Insurers are reimbursing more often for the behavior modification/counseling portion of fasting programs, a good sign.

Although liquid protein diets have been available to American consumers since the mid-late 1970s, many of today's competitors did not exist until the early-mid 1980s. For example, OPTIFAST® (Novartis Nutrition) has been around the longest, since 1976 in the United States. Medifast was introduced in 1980 and the HMR program in 1983. Most of the other companies, however, did not appear until much later... Ross Labs' New Direction (now part of Robard) - 1988, Ultrafast – 1987 (now out of business), Baylor Fast (now not operating) – 1985.

Typically, about 70-80% of those on medically monitored fasting programs are women. The average age is 43 years.  Medicare and insurance firms will reimburse patients for the cost of the physical exam and any tests related to obesity conditions, but they generally do NOT reimburse for the supplement formula.

Strictly from a cost/benefit approach, a VLCD program, if successful in maintaining weight loss over the long term, will eliminate future need for ongoing medication, surgeries and other, more costly procedures. Consequently, the VLCD can be viewed as a preventive measure.

Obesity research expert Thomas Wadden pointed out to BestDietForMe.com that VLCD programs are actually more powerful or effective in losing weight than are the diet medications. He says that it’s probably a waste of money for a dieter to use BOTH a VLCD program and the medications.
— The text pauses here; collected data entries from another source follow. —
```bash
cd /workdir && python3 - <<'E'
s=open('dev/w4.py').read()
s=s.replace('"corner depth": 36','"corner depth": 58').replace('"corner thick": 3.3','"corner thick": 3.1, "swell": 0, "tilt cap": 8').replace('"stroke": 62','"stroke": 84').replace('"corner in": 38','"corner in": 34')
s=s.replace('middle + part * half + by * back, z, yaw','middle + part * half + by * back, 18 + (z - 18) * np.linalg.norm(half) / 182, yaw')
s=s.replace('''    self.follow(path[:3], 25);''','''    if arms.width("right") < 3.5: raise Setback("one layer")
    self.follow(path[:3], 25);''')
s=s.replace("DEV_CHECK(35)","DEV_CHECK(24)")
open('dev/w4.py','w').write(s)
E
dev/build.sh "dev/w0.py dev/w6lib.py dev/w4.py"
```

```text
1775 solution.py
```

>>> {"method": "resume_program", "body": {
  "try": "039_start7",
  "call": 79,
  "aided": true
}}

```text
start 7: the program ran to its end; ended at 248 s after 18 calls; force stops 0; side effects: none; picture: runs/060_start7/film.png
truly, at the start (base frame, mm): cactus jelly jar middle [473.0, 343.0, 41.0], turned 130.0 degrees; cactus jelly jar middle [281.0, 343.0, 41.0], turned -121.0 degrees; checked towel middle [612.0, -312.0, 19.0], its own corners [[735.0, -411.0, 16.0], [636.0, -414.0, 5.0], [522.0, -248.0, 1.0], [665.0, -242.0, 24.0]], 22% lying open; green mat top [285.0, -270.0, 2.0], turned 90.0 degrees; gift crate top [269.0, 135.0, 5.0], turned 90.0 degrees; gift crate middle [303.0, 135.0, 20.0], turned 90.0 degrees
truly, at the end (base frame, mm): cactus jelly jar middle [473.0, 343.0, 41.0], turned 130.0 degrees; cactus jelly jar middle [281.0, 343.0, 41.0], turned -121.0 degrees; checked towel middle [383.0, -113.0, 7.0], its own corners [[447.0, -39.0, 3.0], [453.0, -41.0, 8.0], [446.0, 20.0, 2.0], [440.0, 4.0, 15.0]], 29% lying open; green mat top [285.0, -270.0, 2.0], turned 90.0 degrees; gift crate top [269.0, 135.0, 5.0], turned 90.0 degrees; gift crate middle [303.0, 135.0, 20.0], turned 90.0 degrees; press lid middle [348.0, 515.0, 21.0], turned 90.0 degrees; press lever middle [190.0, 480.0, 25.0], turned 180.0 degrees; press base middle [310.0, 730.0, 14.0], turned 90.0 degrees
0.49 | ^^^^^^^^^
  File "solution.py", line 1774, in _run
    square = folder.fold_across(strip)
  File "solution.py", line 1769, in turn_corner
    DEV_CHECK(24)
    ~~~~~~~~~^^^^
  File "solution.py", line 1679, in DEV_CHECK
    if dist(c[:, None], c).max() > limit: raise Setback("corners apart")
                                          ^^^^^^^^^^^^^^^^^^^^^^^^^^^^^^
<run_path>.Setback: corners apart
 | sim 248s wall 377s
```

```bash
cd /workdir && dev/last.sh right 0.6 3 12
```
With a VLCD program, one can expect to lose up to 20% of body weight.

A specific diagnosis is always required for a VLCD patient's insurer to reimburse them for part of the total program. The cost of the supplement is not covered (which may represent as much as 50% of the total bill). On average, the VLCD supplement alone accounts for 47% of the total cost of the program, and is not reimbursed by health insurance.

Personnel at various VLCD companies say that the most common diagnoses pertaining to patients include...obesity, Type 2 diabetes, hyperlipidemia, hypercholesterol, hypertension, hypertriglycerdemia, degenerative joint disease, hyperglycemia, arthritis, and sleep apnea.